Chapter Three, Part I

In the early part of the twentieth century, the American naturalist William Beebe came upon a strange sight in the Guyana jungle. A group of army ants was moving in a huge circle. The circle was 1,200 feet in circumference, and it took each ant two and half hours to complete the loop. The ants went around and around the circle for two days until most of them dropped dead.

What Beebe saw was what biologists call a “circular mill.” The mill is created when army ants find themselves separated from their colony. Once they’re lost, they obey a simple rule: follow the ant in front of you. The result is the mill, which usually only breaks up when a few ants straggle off by chance and the others follow them away.

As Steven Johnson showed in his illuminating book Emergence, an ant colony normally works remarkably well. No one ant runs the colony. No one issues orders. Each individual ant knows, on its own, almost nothing. Yet the colony successfully finds food, gets all its work done, and reproduces itself. But the simple tools that make ants so successful are also responsible for the demise of the ants who get trapped in the circular mill. Every move an ant makes depends on what its fellow ants do, and an ant cannot act independently, which would help break the march to death.

So far in this book, I’ve assumed that human beings are not ants. In other words, I’ve assumed that human beings can be independent decision makers. Independence doesn’t mean isolation, but it does mean relative freedom from the influence of others. If we are independent, our opinions are, in some sense, our own. We will not march to death in a circle just because the ants in front of us are.

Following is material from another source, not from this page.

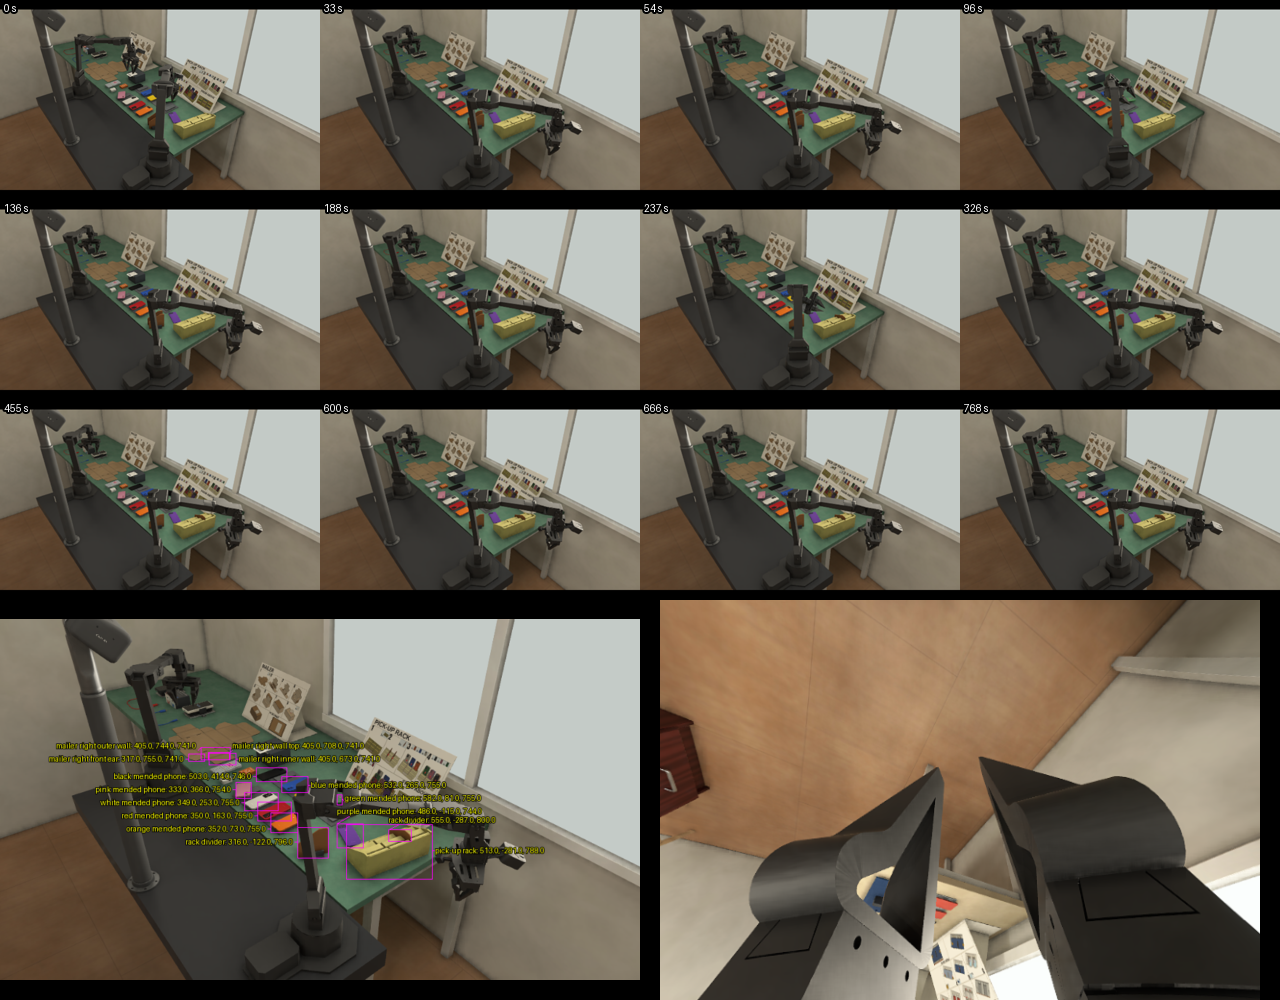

This is important because a group of people—unlike a colony of ants—is far more likely to come up with a good decision if the people in the group are independent of each other. Independence is always a relative term, but the story of Francis Galton and the ox illustrates the point. Each fairgoer figured out his estimate of the weight of the ox on his own (with allowances made for kibitzing), relying on what economists call ‘private information.” (Private information isn’t just concrete data. It can also include interpretation, analysis, or even intuition.) And when you put all those independent estimates together, the combined guess was, as we’ve seen, near perfect.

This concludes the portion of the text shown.